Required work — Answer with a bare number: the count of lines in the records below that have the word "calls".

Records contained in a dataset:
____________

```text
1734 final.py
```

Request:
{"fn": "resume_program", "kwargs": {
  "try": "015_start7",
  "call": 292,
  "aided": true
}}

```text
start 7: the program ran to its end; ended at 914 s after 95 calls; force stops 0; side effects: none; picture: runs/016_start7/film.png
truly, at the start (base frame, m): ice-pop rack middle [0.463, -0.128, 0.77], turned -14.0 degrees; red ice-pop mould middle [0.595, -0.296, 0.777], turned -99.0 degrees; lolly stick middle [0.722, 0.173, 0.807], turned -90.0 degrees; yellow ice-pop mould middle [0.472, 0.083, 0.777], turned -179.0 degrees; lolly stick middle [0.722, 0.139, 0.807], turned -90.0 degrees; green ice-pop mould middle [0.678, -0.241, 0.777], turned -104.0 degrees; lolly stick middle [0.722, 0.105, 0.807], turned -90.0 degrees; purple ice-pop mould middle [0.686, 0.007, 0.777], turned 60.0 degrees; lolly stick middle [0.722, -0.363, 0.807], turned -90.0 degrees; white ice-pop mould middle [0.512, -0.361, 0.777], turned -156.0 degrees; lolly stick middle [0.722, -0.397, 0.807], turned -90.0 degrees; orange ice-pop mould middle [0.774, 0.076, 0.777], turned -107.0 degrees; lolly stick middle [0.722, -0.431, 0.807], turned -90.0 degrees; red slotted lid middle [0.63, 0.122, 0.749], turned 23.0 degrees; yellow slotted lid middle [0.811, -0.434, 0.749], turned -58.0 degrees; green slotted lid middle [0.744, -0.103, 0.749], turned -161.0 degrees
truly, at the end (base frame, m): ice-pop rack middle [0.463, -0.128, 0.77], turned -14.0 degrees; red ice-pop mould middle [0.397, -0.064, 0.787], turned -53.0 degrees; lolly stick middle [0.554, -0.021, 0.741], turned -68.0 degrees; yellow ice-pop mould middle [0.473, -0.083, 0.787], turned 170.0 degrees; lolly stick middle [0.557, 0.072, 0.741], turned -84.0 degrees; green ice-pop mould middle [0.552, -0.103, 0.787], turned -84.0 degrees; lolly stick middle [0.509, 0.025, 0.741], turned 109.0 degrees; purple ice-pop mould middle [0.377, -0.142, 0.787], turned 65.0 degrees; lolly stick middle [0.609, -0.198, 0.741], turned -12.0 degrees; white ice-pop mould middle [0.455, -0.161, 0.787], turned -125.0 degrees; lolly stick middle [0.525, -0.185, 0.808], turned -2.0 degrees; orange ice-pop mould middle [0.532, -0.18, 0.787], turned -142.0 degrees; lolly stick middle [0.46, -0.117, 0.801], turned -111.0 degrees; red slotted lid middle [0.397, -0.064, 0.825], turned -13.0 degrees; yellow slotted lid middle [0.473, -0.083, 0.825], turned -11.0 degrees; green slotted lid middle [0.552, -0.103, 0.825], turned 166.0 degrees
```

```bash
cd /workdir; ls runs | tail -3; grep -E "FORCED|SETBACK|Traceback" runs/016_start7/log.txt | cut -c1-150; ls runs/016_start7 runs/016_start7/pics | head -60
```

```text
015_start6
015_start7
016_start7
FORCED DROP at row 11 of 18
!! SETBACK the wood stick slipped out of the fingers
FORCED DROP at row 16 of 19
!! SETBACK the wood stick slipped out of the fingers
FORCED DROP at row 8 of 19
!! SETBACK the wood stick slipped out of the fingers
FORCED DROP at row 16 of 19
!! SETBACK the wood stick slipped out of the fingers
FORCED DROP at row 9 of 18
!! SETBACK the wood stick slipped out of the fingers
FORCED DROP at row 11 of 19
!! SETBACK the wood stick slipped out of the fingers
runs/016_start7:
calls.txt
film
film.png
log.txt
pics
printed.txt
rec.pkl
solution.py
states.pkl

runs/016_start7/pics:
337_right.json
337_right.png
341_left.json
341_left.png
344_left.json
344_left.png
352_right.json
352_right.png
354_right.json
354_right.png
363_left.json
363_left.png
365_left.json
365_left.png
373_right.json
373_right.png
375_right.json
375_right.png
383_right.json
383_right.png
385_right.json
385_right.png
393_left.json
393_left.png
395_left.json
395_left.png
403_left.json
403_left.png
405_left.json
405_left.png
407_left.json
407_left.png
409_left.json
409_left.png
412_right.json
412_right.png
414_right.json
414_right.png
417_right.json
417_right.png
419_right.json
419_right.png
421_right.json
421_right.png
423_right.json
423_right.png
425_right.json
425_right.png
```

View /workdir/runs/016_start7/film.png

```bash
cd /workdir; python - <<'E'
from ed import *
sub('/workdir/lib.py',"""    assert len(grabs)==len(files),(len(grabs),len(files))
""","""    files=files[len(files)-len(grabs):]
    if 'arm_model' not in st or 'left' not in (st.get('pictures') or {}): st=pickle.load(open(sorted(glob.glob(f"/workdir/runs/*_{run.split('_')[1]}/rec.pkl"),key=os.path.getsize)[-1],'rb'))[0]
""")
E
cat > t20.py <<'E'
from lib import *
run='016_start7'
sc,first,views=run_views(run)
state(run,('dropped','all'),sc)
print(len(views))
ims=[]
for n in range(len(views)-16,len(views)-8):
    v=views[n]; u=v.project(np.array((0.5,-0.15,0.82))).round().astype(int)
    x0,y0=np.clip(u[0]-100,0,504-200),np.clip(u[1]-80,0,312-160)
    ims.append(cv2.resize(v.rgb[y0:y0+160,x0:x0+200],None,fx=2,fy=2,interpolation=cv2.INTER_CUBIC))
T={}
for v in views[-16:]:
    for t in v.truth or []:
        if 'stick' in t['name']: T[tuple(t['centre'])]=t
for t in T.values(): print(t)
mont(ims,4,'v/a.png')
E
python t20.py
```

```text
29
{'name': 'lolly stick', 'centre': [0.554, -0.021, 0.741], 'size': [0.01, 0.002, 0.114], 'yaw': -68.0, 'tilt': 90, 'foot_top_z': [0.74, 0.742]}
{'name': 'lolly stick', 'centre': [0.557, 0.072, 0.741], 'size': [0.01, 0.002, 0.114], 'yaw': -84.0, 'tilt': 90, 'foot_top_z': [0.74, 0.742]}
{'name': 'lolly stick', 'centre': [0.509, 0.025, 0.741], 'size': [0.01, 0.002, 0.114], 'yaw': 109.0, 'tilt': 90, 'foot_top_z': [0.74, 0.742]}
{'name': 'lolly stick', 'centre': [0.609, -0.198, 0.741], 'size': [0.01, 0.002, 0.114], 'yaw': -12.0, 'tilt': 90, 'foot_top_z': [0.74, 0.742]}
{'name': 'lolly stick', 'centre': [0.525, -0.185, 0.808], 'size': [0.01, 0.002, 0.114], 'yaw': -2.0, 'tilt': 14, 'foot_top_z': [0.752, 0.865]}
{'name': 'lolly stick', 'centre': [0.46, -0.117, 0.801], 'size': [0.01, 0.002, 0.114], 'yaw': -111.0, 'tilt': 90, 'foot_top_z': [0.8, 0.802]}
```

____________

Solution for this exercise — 2